Aujourd’hui encore je remarque qu’il est encore trop complexe. Il y a trop de variétés à l’intérieur et la circulation est encore parfois difficile, je vais donc le simplifier dès l’année prochaine. Sur les planches de cultures (plates-bandes) de 19m je mettais souvent 4 variétés et c’était trop difficile à gérer en production de semences. J’assurerai quelques associations de cultures quand cela est possible. Il est important que le jardin de semences soit beau et agréable parce que c’est aussi un support de formation, d’expérimentation, et les gens viennent le visiter.

A l’avenir je planifierai plus en abondance qu’en diversité, c’est-à-dire moins de variétés de légumes mais plus en quantité. On garde les mêmes surfaces de cultures en améliorant la qualité de notre production, et on aimerait que cette transition soit effective l’année prochaine.

SOL : T’occupes-tu seul du jardin de semences ?

Je suis aidé par une personne en service civique, qui travaille à peu moins de la moitié de son temps dessus, pour le moment. Et puis parfois nous recueillons l’aide de Renaud, un jeune jardinier en apprentissage à la ferme.

L’année prochaine, nous aimerions embaucher un temps plein supplémentaire sur la ferme pour développer davantage le conservatoire mais aussi créer une serre dans le jardin des semences, pour optimiser les circulations et perdre moins d’énergie. Nous cultiverons une petite parcelle de courges en agroforesterie dans le verger que j’ai planté l’année dernière avec l’aide de SOL et de ses partenaires. On aimerait bien aussi racheter des outils pour tout simplifier. Enfin voilà : simplifier le travail, augmenter la force de travail ce qui permettra de soigner d’autant plus la qualité finalement.

SOL : Et d’un point de vue plus personnel, quelles sont les thématiques qui te tiennent vraiment à cœur et que ton activité te permet de porter ?

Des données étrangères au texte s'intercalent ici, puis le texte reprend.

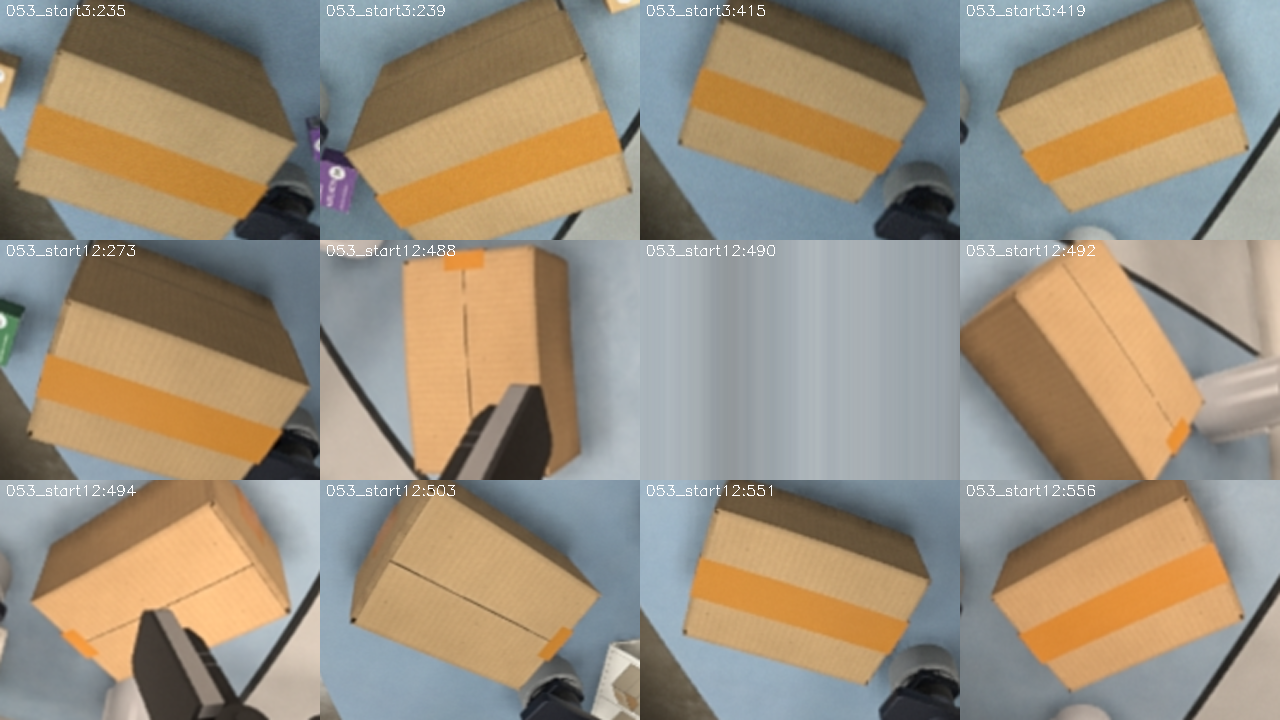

Présentation de la chambre froide du conservatoire à Fallou, membre de l'ONG de Ndem avant la mise en place du projet Bioferme Sénégal - 2017

Présentation de la chambre froide du conservatoire à Fallou, membre de l’ONG des Villageois de Ndem, avant la mise en place du projet Biofermes Sénégal

Ce sont les semences, la diversité des graines, le fait de revenir à la terre, de cultiver… Tout ce lien entre la richesse, toute la diversité que l’humanité a pu créer depuis la nuit des temps, et qui est en train de se perdre, mais qui est formidable justement à reproduire. C’est fascinant de voir tous les goûts que ça donne ! Enfin c’est hyper enrichissant personnellement, lorsqu’on arrive justement à multiplier de nouveau certaines variétés oubliées devenues rares depuis longtemps et ensuite de les valoriser en les partageant. Par ailleurs, ce qui est le plus enrichissant dans le travail que j’effectue au conservatoire est le lien avec l’URGC, qui est l’Union des Ressources Génétiques de la Région Centre. Ils sont vraiment portés sur la thématique de valorisation du patrimoine légumier de la région, la relation avec les châteaux, les maraîchers et par la cuisine notamment.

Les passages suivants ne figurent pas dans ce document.